Erst auf den zweiten Blick fallen Gideon gewisse Anzeichen auf. Die Haut ist zu orange, das Haar in seltsame Richtungen gekämmt. Oberhalb des linken Ohrs wirkt der Kopf seines Vaters ein wenig verformt. An dieser Stelle muss die Kugel ausgetreten sein.
Abrahams berührt Gideon sanft am Arm. »Soll ich Sie eine Weile allein lassen?«
Gideon gibt ihm keine Antwort. Es kommt ihm vor, als würden seine Empfindungen in schneller Abfolge übereinandergeblendet. Bedauern. Liebe. Zorn. Verquirlt zu einer klumpenden Mischung. Er kann sich noch vage an das Begräbnis seiner Mutter erinnern. Die Tränen. Die schwarzgekleideten Menschen. Die Männer mit dem langen, seltsamen Wagen. Er weiß sogar noch, wie er damals am Grab stand und fest die Hand seines Vaters umklammerte, weil er das Gefühl hatte, jeden Moment über die Kante in das Erdloch hinunterzufallen. Das alles ist plötzlich wieder ganz präsent.

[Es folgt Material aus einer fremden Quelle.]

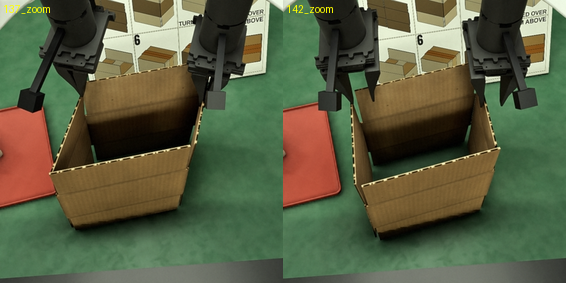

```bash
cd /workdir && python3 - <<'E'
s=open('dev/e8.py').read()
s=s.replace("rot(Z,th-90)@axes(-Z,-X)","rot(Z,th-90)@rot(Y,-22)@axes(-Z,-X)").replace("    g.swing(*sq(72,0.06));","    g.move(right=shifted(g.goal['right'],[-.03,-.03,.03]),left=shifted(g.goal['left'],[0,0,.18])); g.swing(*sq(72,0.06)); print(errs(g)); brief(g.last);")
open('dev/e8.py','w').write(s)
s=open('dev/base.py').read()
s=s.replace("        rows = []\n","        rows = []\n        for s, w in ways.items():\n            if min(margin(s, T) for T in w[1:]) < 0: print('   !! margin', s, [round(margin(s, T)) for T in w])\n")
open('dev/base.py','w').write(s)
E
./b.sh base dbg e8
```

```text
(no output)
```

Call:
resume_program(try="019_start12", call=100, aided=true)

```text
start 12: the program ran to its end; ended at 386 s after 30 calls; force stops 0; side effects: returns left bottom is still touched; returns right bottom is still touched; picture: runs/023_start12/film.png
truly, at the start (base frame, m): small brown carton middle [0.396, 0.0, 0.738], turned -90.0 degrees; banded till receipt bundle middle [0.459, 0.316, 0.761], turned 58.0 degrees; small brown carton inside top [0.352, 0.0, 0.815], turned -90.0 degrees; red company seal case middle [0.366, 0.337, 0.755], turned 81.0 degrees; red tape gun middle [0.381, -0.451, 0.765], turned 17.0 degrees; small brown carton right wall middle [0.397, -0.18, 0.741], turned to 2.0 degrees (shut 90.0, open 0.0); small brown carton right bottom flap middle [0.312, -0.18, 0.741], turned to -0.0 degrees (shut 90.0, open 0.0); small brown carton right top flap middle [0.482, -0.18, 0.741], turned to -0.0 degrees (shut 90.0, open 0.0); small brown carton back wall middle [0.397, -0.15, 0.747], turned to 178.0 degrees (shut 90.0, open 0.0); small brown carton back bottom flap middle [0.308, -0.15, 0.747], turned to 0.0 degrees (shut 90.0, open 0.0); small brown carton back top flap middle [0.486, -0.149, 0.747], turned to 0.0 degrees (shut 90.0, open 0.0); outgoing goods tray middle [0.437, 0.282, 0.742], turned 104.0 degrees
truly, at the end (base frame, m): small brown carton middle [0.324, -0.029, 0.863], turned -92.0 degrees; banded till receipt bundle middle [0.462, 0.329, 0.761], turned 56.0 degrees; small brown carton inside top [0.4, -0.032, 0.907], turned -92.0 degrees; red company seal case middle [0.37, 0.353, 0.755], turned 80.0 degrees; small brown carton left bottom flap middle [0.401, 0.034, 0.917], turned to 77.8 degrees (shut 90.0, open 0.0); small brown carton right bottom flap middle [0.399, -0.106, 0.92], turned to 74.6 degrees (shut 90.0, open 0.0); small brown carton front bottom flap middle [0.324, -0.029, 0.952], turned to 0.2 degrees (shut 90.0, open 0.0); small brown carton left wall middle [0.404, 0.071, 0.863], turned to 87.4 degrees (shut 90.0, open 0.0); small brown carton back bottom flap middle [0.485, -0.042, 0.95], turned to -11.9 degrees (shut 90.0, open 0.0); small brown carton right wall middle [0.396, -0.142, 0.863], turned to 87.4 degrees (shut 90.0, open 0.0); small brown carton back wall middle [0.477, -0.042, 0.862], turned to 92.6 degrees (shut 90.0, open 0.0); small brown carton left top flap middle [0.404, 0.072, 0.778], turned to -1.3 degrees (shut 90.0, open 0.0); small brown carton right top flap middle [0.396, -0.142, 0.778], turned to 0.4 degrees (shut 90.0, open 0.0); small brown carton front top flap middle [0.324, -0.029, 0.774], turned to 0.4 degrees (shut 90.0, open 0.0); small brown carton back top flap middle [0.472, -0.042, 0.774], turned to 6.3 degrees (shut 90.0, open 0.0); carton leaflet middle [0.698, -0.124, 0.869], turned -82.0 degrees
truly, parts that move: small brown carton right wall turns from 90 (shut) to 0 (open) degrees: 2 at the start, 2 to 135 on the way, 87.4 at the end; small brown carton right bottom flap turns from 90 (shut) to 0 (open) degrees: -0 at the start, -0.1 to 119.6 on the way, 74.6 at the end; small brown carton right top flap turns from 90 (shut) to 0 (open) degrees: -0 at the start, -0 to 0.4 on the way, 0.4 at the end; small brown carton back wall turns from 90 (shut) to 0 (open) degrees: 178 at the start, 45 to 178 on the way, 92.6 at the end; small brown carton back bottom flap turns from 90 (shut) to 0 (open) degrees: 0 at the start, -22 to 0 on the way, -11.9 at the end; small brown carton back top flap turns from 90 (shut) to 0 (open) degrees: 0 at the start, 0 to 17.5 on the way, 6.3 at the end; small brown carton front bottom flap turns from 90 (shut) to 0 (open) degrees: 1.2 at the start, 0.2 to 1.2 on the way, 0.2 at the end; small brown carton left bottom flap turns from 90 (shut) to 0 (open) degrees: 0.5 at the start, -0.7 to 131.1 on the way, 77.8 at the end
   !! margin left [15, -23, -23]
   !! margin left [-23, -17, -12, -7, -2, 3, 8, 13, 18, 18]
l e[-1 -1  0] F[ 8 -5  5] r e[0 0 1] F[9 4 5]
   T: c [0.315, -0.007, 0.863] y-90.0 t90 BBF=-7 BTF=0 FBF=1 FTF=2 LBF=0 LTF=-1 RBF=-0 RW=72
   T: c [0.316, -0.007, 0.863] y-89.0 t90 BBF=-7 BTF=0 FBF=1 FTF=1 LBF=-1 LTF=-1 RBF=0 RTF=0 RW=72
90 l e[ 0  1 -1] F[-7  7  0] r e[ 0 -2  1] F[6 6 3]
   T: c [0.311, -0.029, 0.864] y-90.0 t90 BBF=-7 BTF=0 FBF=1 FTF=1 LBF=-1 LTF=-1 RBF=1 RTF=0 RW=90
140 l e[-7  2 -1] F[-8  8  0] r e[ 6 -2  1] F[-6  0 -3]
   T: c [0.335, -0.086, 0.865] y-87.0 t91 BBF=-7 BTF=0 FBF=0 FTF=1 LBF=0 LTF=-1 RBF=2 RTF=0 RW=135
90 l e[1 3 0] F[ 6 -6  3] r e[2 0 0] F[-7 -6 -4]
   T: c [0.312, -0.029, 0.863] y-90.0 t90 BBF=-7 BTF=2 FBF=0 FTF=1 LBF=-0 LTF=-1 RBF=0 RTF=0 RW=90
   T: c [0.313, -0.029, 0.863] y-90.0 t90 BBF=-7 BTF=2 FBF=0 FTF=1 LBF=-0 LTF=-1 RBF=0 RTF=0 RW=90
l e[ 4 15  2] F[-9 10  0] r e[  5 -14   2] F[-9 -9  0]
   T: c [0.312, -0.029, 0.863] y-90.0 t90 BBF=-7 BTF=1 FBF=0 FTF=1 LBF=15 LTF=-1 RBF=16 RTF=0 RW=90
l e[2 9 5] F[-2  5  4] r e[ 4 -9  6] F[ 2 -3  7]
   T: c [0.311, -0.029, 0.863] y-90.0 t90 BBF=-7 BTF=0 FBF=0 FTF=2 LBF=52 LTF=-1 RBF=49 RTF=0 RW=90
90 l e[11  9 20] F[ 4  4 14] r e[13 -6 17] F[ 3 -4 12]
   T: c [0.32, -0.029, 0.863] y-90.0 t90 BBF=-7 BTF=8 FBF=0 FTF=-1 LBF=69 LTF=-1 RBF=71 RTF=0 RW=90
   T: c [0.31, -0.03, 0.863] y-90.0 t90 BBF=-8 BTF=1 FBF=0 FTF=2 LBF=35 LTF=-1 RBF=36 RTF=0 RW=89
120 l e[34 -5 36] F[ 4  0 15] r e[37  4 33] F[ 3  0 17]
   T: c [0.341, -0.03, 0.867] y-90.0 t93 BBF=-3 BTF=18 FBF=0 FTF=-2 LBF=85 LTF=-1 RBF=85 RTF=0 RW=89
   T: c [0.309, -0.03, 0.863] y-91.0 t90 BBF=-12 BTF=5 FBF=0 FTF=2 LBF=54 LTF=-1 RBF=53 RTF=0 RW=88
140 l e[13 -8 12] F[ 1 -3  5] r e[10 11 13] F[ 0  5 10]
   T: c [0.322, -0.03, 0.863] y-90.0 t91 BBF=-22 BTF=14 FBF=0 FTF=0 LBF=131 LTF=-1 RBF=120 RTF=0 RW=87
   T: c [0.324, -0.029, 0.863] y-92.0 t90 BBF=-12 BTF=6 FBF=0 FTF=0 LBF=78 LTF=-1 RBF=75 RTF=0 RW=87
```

»Ich habe genug gesehen, danke.« Er lächelt zu seinem Vater hinunter. Dann küsst er die eigenen Fingerspitzen und legt sie für einen Moment auf den verformten Kopf. Doch die kurze Berührung reicht nicht aus. Er kann es einfach nicht dabei belassen. Entschlossen beugt er sich über den Sarg und drückt die Lippen auf die Stirn seines Vaters. Soweit er sich erinnert, hat er das noch nie zuvor getan. In seinem Unterbewusstsein stürzen Mauern ein. Tränen schießen ihm in die Augen. Gideon schlingt die Arme um den Mann, der ihn gezeugt hat, und beginnt zu schluchzen.

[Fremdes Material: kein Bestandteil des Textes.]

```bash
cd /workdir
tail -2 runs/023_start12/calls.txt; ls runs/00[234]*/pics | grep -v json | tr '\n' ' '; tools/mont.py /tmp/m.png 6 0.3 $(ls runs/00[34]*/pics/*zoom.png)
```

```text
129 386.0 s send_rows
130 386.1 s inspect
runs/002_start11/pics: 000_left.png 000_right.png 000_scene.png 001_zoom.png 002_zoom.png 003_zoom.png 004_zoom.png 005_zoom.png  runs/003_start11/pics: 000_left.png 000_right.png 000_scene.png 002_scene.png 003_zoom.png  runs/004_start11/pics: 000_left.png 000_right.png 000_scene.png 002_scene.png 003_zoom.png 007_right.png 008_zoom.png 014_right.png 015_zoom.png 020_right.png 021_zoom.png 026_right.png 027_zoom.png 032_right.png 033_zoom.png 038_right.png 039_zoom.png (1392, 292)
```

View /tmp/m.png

Craig Abrahams schleicht sich leise aus dem Raum. Nicht aus Taktgefühl, sondern weil er dringend einen Anruf tätigen muss. Einen sehr wichtigen Anruf.
39
Noch neun Tage.
Wohin der Henge-Meister auch blickt, alles gemahnt ihn an diese Tatsache. Im Moment starrt sie ihm von seinem Arbeitsplatz entgegen: vom Kalender auf seinem Schreibtisch ebenso wie von der Titelseite der
Times
, die einer seiner Assistenten ordentlich für ihn zusammengefaltet hat. Sie ist einfach allgegenwärtig.

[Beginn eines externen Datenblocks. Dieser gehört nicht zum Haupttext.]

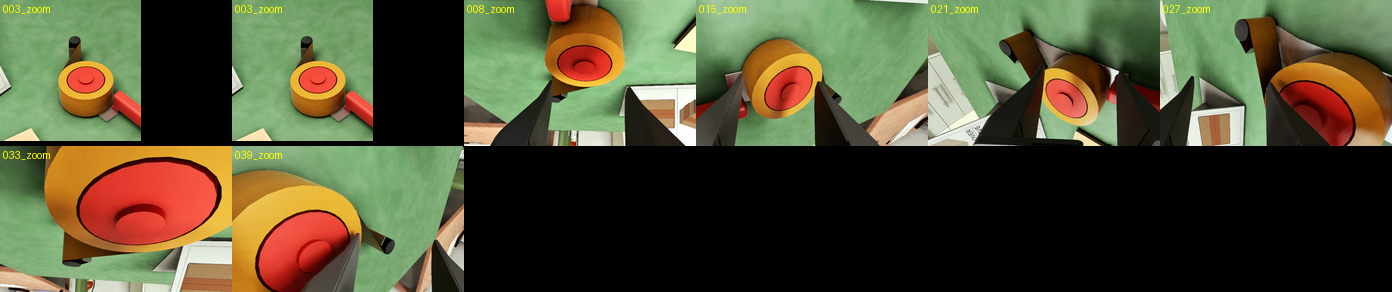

In gut einer Woche muss er den zweiten Teil des Erneuerungsrituals ausführen. Er muss die Jünger auf den Nexus vorbereiten. Dabei sind sie noch nicht annähernd so weit. Wenn nur Chase nicht alles ruiniert hätte. Hätte er die Nerven behalten und getan, was von ihm erwartete wurde, wäre alles gut gewesen. Aber dem ist nicht so.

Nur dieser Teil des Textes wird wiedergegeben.